On their debut album, Roughhousin', Lil' Ed & the Blues Imperials performed a song called "Car Wash Blues," in which Lil' Ed Williams referred to the "mean old Jew" who was his boss. There was one problem: Ed still worked at the car wash, and he was petrified about what might happen to him when his boss heard it.

He needn't have worried. "My boss was so crazy about the song," Lil' Ed told the River Cities' Reader. "That just tickled his gizzards." At the car-wash Christmas party, his boss "played 'Car Wash Blues' about 17 times," he added.

That was after Lil' Ed and his band had so impressed legendary Alligator Records President Bruce Iglauer that he offered them a recording contract after their first session ever in a studio. Ed, still in his car-wash overalls, and his players treated it as just another live gig. "I started to do my actual show," Lil' Ed recalled.

But Lil' Ed hadn't yet made a name for himself, and there was friction between trying to establish himself as a musician and paying the bills. "I was traveling more than I was working," he said.

Yet it was the "mean old Jew" who set the slide guitarist on the right path; he told Lil' Ed to follow his musical muse and not worry about his car-wash job. "You've got a day job as long as you want," his boss told him.

In the nearly two decades since then, Lil' Ed has kept in contact with his old employer, and even worked at the car wash every once in a while - but not because he needed the money. Lil' Ed had made it as a musician.
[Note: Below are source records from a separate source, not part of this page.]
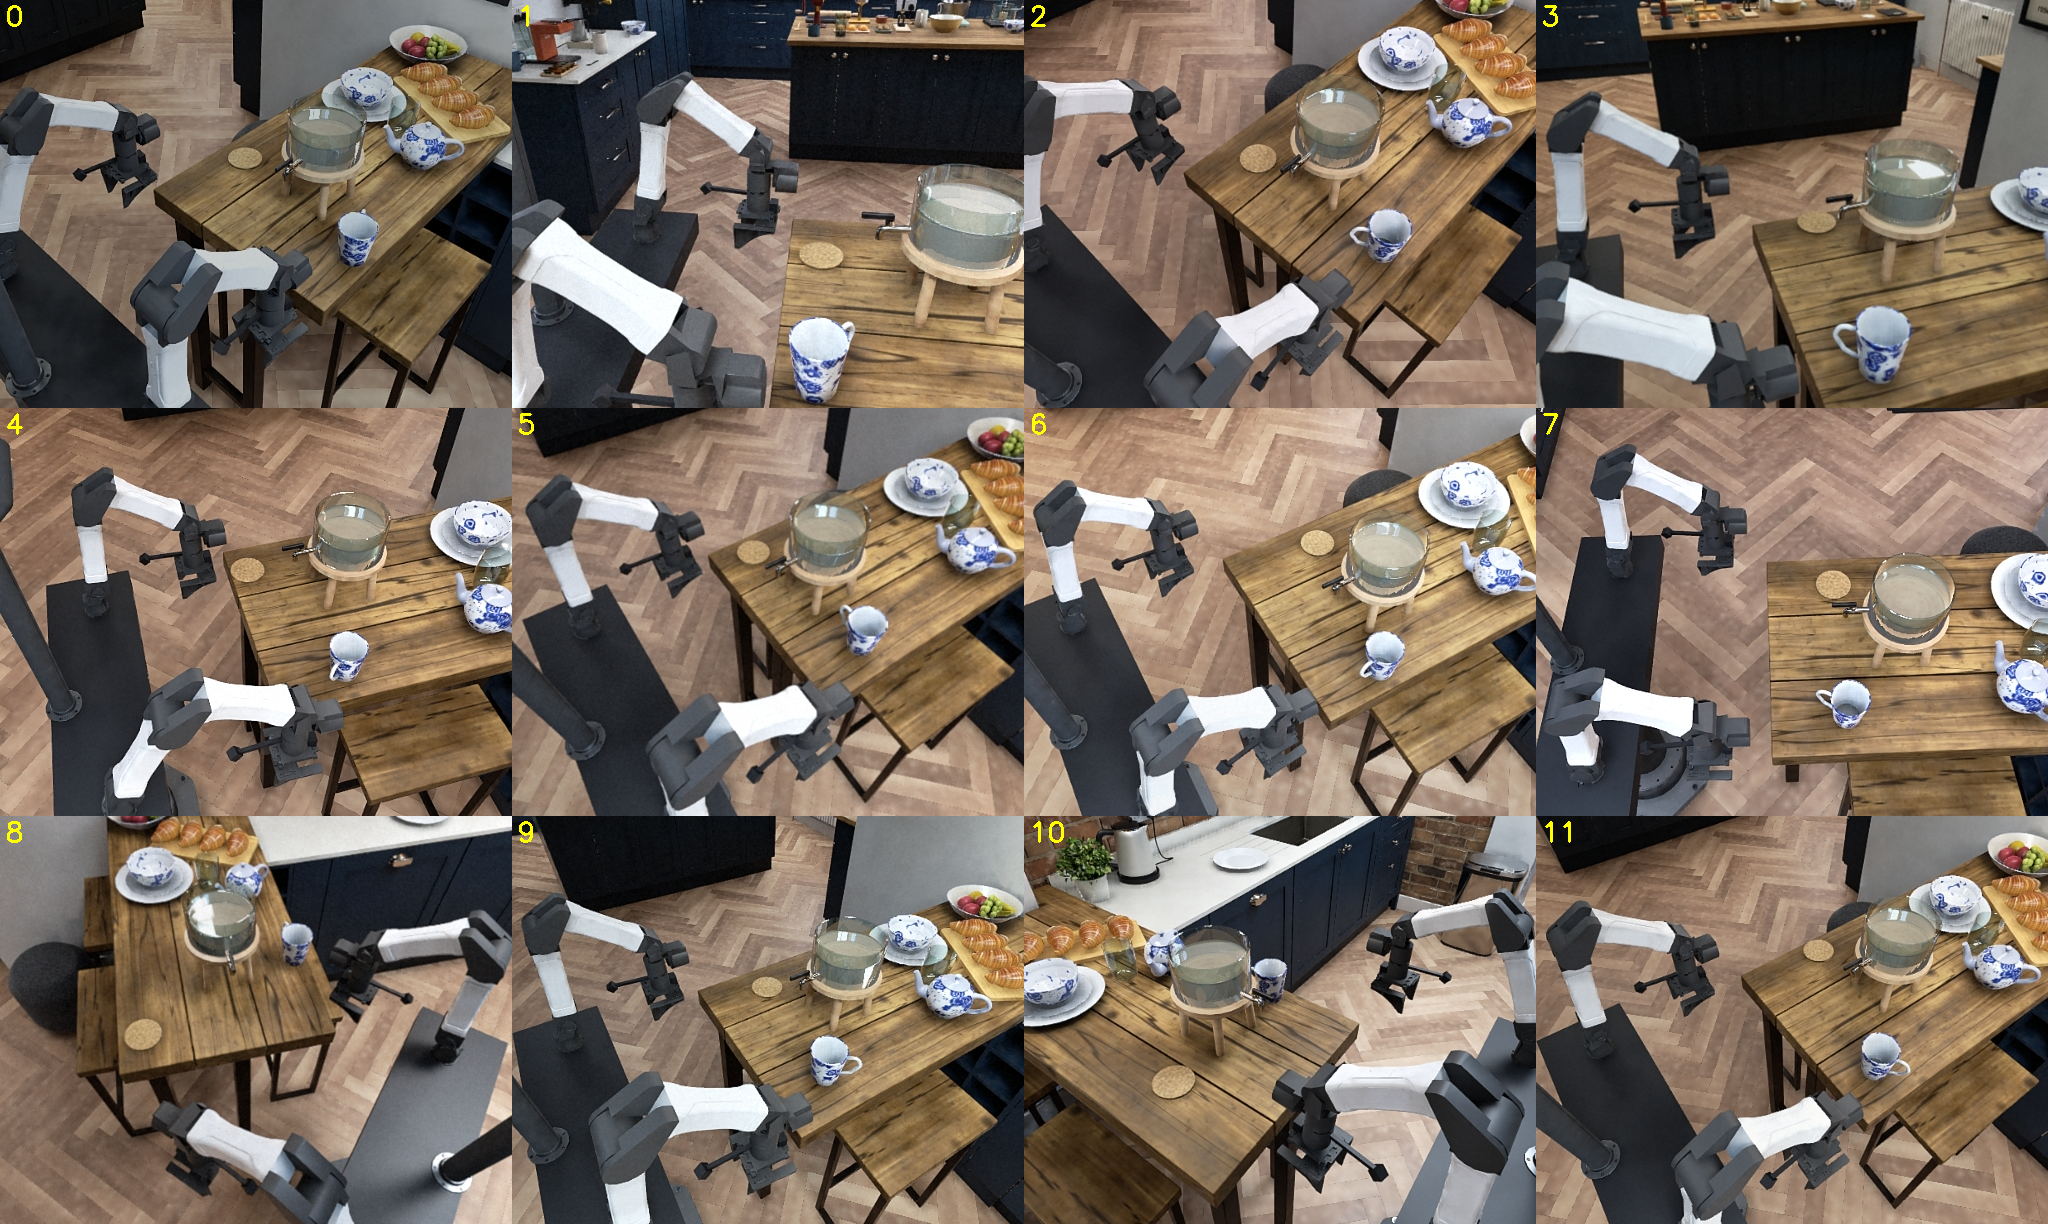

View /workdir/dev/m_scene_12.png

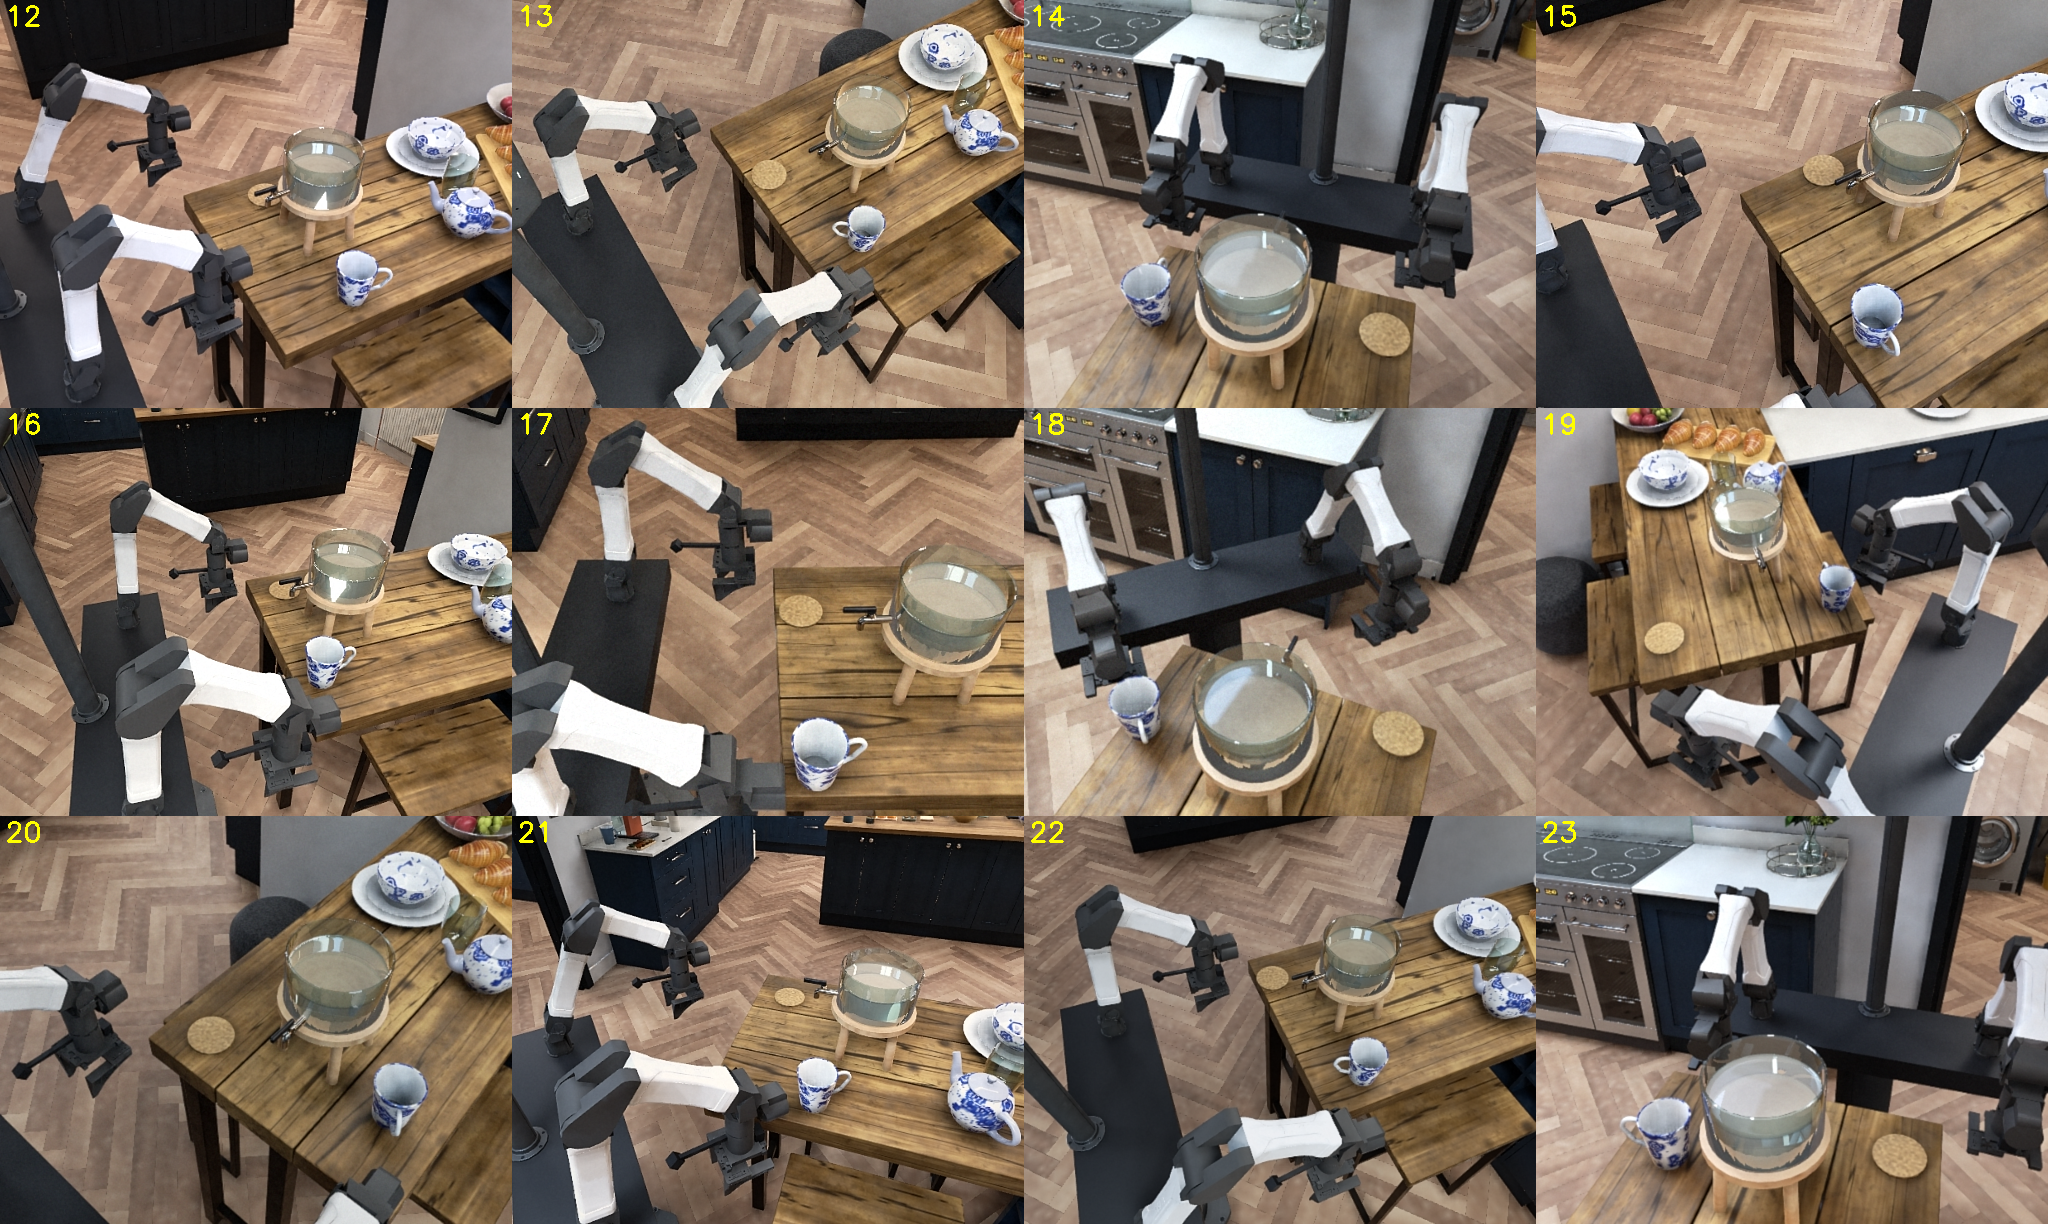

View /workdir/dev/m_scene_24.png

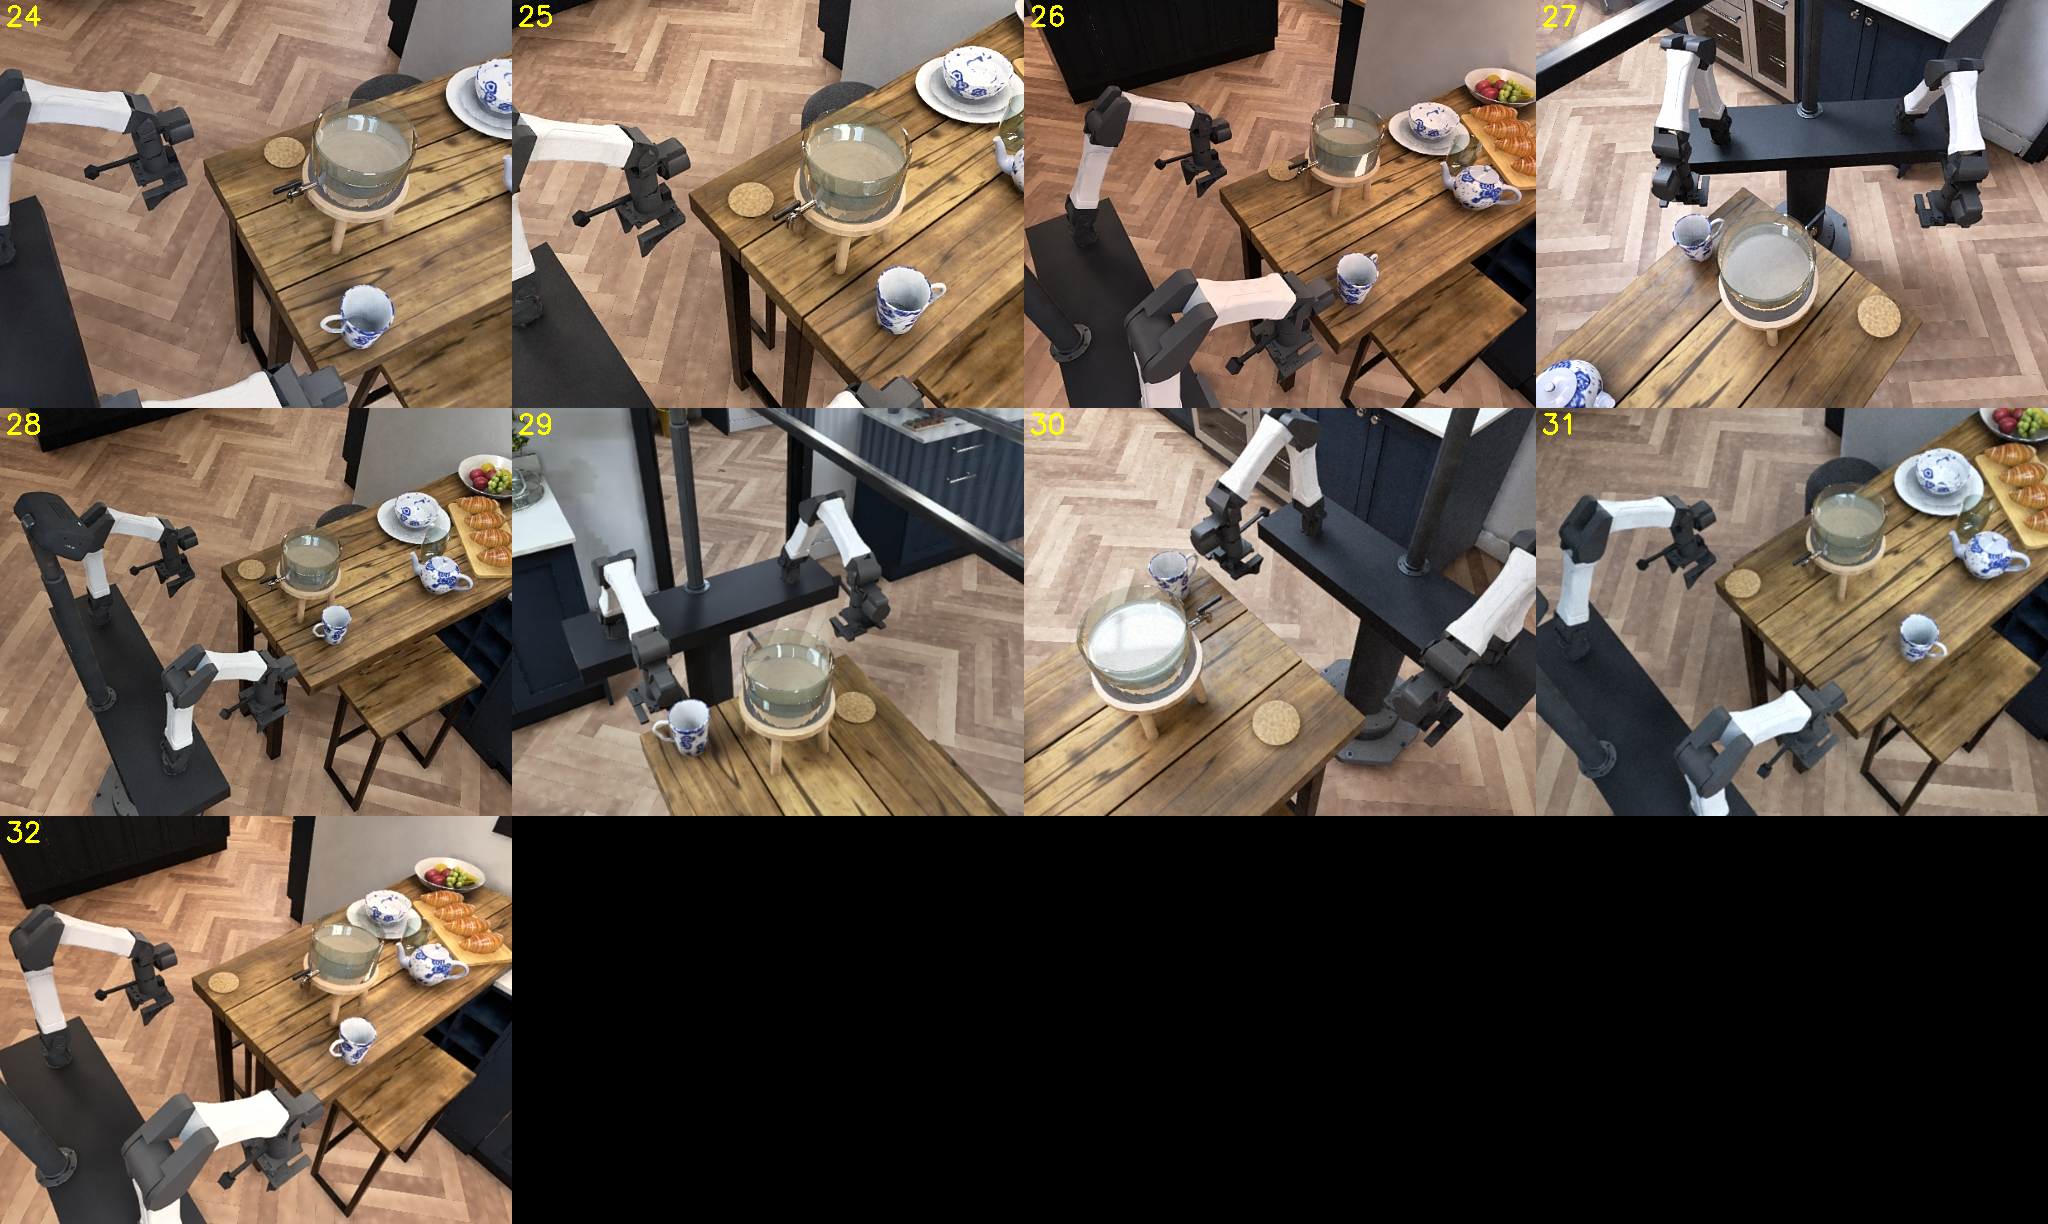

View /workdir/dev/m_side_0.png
Lil' Ed will bring his flamboyant, hard-driving stage show to the bandshell stage on Friday night. You'll have the opportunity to see the act that Blues Revue called "genuine house-rocking masters ... some of the hottest electric blues around. Duck-walking, back-bending, mind-blowing."

Lil' Ed comes by his showmanship and musical acumen genetically. He's the nephew of the slide-guitar master J.B. Hutto, who taught him and his half-brother Pookie how to play music when they were growing up on Chicago's west side. "I think he was coaching us ... so we'd be able to play with him," Lil' Ed said.

Ed's mother bought Pookie a guitar. "I got the drums," Ed said. "I wanted the guitar." Once Ed proved to be a guitar fiend, though, Pookie switched to bass. "That's when the fun really began."

Actually, "taught" might not be the right word for Hutto's technique. "He wouldn't sit with us," Ed said. "He'd show us a lick and leave."

But there was a method to that approach. "He was making us learn ourselves," Lil' Ed said. "He would show us just enough to get started."

Hutto took his nephews on the road, playing at a club in South Bend, Indiana. Ed was 15 or 16 years old, he said. Hutto started "walking" off the stage, but Lil' Ed was reticent. "I was scared to come off that stage," Lil' Ed said. But his uncle "gave me one of those looks. ... I jumped off the stage."

When he hit the floor with a squat, his jeans ripped. "I sprung right back up onto the stage," Lil' Ed said. "I was hiding my butt." As you might expect, the crowd went crazy, and "it was pretty much at that moment" that Lil' Ed understood his calling as an entertainer.

Ed and his band have recorded five albums, all on Alligator, and they, along with those blistering live shows, have helped establish an international reputation for being one of the great blues party bands.

Lil' Ed & the Blues Imperials haven't put out an album since 2002's Heads Up, but Ed promised he'll be headed back into the studio soon. "Bruce [Iglauer] gave me the okay" to record, Lil' Ed said, adding that he has 18 songs ready to go.

Ed promises a "variety of different grooves and beats," including elements of rock, country, and soul. "I've been really digging into variations" on the blues, he said.